Nike revenue declined 38% in the fourth quarter, falling to $6.3 billion, according to a company press release. The retailer swung to a loss of $790 million, from income of $989 million the year before. That represented a 180% decline.
While revenues in Greater China were only down 3%, North America was down 46% to $2.2 billion. As stores reopen, revenues are expected to improve and for fiscal year 2021, the company expects revenue to be flat to up, CFO Matt Friend said on a conference call with analysts.
In the wake of strong digital growth in the quarter (75%), the retailer announced a new phase of its consumer direct strategy, with three key areas of acceleration: the creation of a "marketplace of the future," the realignment of product categories for a new consumer construct and further investment in digital.
While Nike's results were lower than anticipated in Q4, executives remained staunchly focused on the future.
In connection with its consumer direct offense, the retailer is planning to open between 150 and 200 new smaller footprint stores in North America, Europe, the Middle East and Africa, in the image of the Nike Live concept it's been testing for a few years now. Those stores will be opened in the next couple of years, according to executives. The retailer tested the concept in Melrose initially, but has expanded it to several more locations, and plans to shift two stores in New York to the Nike Live model.
That concept has also been used to inform the retailer's House of Innovation flagship stores, which boast many of the same digitally enabled features.
Another of the company's accelerations is focused on reinvesting in its women's and kid's businesses, which both provide growth opportunities for the company. All of the initiatives, however, are focused on digital.
Executives said digital represented nearly 30% of the company's total business in Q4, and original plans for digital to reach 30% penetration by 2023 are now set to be hit in 2021. The company now expects its overall business to reach 50% digital penetration.
"The global pandemic has made it clear that consumer behavior is changing rapidly, providing the opportunity for us to accelerate the pace of our transformation," CEO John Donahoe said on the call. "Over the past few years, we have shifted from a legacy, wholesale distribution model to investment in a model that gives our consumers a more premium shopping experience."
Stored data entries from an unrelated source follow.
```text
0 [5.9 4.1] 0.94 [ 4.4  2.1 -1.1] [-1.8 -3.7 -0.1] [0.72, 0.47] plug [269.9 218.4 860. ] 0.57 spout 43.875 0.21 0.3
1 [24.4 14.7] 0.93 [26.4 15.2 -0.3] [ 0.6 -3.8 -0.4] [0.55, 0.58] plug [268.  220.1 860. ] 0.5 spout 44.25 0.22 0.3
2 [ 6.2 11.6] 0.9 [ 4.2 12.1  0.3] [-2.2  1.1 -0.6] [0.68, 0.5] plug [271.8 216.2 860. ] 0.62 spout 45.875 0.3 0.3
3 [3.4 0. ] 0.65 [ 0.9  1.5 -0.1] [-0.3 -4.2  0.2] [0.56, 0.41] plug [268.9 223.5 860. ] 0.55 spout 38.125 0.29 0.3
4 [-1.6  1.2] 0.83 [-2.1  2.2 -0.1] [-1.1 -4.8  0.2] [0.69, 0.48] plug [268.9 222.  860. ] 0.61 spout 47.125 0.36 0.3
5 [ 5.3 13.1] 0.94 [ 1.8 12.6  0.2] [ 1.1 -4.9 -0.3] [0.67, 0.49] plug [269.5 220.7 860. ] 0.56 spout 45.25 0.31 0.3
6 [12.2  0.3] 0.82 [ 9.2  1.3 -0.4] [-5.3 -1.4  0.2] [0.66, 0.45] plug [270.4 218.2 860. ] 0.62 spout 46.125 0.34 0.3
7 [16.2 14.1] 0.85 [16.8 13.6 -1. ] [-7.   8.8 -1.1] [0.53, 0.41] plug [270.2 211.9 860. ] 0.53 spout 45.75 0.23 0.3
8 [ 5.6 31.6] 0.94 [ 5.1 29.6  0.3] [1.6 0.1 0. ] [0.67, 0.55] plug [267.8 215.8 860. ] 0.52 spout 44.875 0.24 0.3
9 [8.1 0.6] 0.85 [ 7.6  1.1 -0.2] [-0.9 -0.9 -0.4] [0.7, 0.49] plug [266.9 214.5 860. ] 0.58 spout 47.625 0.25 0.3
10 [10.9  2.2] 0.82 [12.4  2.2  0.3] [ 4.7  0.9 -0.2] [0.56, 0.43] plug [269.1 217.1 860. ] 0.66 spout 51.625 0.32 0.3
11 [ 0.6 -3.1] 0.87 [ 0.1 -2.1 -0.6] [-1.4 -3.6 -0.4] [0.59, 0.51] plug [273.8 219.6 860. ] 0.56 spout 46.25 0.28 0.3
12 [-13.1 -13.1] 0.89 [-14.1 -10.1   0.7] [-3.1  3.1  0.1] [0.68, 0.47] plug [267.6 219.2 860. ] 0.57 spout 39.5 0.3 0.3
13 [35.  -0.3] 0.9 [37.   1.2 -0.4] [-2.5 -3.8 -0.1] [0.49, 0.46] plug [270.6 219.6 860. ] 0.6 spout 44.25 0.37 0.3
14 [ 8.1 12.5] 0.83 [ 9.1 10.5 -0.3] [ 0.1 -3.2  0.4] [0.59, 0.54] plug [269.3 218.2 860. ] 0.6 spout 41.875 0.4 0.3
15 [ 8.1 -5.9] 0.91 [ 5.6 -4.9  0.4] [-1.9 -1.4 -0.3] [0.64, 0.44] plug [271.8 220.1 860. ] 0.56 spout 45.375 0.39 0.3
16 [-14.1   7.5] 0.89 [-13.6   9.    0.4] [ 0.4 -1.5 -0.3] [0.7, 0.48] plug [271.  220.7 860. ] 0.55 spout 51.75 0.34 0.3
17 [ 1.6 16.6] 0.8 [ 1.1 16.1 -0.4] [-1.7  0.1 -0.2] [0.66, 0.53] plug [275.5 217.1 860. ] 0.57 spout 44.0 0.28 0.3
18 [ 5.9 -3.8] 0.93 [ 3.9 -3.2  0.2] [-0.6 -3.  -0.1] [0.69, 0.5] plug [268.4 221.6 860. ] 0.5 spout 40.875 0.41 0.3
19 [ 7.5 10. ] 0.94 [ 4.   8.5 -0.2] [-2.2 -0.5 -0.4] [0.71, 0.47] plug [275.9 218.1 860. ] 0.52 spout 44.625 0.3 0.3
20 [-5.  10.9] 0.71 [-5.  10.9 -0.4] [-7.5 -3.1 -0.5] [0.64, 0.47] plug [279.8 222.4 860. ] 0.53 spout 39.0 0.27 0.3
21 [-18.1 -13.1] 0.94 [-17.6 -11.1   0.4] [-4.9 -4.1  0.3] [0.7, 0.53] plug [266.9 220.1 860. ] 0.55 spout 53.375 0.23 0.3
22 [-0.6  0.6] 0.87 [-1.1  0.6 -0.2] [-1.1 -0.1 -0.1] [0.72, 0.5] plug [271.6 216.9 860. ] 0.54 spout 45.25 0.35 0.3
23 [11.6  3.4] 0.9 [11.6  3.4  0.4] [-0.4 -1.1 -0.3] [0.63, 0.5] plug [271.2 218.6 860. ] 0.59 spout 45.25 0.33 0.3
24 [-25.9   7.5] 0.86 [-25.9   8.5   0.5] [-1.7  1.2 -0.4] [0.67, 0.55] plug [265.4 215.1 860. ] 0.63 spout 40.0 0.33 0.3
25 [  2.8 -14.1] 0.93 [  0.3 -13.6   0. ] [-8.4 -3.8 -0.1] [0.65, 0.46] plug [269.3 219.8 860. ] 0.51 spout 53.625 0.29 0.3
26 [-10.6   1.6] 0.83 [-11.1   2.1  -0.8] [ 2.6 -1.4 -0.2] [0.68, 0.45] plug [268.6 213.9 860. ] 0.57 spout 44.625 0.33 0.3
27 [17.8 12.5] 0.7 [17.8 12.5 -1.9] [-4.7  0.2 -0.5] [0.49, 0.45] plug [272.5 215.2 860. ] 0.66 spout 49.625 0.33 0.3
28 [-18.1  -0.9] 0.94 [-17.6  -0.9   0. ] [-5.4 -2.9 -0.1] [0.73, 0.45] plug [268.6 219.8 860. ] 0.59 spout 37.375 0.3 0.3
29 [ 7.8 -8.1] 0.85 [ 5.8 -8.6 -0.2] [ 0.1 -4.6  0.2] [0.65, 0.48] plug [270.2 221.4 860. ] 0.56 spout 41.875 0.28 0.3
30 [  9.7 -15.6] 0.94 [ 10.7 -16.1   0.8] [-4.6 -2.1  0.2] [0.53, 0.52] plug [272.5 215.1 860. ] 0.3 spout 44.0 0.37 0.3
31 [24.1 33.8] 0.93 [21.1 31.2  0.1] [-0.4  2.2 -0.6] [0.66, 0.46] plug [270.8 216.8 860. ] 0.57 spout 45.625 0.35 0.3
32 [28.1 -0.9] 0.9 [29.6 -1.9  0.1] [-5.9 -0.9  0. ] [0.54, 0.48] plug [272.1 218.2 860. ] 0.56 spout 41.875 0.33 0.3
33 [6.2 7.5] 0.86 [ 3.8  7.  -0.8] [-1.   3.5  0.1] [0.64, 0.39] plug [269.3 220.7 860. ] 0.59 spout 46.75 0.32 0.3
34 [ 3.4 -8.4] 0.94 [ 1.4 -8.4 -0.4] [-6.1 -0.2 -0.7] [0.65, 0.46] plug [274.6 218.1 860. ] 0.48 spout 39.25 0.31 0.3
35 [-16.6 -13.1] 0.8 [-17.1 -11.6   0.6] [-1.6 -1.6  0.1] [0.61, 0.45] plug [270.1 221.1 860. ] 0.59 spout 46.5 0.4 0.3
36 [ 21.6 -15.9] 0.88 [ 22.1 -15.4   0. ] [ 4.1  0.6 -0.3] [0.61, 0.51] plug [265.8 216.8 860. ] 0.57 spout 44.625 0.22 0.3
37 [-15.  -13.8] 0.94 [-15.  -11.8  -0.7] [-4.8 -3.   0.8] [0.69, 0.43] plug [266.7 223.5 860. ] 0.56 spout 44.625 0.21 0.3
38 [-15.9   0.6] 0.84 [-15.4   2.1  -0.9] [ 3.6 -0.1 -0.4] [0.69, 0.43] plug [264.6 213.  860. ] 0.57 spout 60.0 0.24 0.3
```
That premium shopping experience means pulling out of partnerships that don't serve its purposes, like Amazon, and focusing instead on selling directly to the consumer, which is "financially accretive" to Nike. Donahoe, referring to it as the "one-Nike marketplace," highlighted that the strategy "leads with Nike Digital" and the company's owned stores, and includes only "a small number of strategic partners."
"If a retailer fails to enhance the Nike brand (and Nike is the judge), then said retailer will likely have allocations for key product reduced or cutoff," Susquehanna Financial Group analysts led by Sam Poser, said in emailed comments. "Nike has the keys to most every large and small athletic retailers' success, and those keys are becoming more valuable."